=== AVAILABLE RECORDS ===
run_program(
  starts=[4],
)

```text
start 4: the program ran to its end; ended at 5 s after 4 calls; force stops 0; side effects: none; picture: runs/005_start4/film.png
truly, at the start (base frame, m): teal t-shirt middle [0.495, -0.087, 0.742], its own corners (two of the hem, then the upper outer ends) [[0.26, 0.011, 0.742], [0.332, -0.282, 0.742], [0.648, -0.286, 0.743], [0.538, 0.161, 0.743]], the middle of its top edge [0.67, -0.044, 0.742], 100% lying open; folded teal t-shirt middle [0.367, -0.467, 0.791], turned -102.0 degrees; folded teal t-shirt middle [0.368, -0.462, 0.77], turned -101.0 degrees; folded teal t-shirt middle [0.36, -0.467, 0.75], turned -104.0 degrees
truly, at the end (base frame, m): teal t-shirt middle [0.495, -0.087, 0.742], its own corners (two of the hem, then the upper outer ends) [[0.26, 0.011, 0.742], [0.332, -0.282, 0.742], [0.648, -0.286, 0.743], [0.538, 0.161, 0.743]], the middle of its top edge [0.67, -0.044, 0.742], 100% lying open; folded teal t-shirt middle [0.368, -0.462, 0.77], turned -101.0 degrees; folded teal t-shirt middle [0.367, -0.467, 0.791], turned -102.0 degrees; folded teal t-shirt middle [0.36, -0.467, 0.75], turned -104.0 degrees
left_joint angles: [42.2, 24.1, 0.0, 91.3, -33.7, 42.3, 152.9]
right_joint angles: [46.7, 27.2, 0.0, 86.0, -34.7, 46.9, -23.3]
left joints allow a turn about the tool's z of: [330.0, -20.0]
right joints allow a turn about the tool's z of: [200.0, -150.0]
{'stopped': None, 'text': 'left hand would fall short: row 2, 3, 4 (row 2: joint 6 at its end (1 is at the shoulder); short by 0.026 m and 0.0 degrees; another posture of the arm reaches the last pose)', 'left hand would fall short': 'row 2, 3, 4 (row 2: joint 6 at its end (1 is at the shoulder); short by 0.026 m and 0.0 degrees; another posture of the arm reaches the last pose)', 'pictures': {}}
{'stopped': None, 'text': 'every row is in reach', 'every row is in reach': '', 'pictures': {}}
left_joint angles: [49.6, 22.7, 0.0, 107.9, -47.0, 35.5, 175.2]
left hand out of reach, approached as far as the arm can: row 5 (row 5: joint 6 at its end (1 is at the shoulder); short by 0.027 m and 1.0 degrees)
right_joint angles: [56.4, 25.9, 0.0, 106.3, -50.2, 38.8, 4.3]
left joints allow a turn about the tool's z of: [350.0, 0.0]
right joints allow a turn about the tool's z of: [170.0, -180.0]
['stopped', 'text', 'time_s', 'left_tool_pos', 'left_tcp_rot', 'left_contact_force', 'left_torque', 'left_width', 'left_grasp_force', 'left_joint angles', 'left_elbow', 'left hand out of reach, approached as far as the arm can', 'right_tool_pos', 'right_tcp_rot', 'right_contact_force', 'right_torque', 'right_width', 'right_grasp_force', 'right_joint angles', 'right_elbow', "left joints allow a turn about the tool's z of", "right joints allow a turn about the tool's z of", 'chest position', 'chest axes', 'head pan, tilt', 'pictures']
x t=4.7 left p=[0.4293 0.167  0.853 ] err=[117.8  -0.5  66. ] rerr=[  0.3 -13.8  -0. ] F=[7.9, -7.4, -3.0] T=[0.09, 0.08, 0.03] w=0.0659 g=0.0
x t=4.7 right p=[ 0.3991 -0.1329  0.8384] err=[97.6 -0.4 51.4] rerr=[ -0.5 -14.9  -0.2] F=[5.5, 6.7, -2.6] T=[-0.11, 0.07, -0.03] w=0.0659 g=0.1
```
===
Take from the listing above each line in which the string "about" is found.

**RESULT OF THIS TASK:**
left joints allow a turn about the tool's z of: [330.0, -20.0]
right joints allow a turn about the tool's z of: [200.0, -150.0]
left joints allow a turn about the tool's z of: [350.0, 0.0]
right joints allow a turn about the tool's z of: [170.0, -180.0]
['stopped', 'text', 'time_s', 'left_tool_pos', 'left_tcp_rot', 'left_contact_force', 'left_torque', 'left_width', 'left_grasp_force', 'left_joint angles', 'left_elbow', 'left hand out of reach, approached as far as the arm can', 'right_tool_pos', 'right_tcp_rot', 'right_contact_force', 'right_torque', 'right_width', 'right_grasp_force', 'right_joint angles', 'right_elbow', "left joints allow a turn about the tool's z of", "right joints allow a turn about the tool's z of", 'chest position', 'chest axes', 'head pan, tilt', 'pictures']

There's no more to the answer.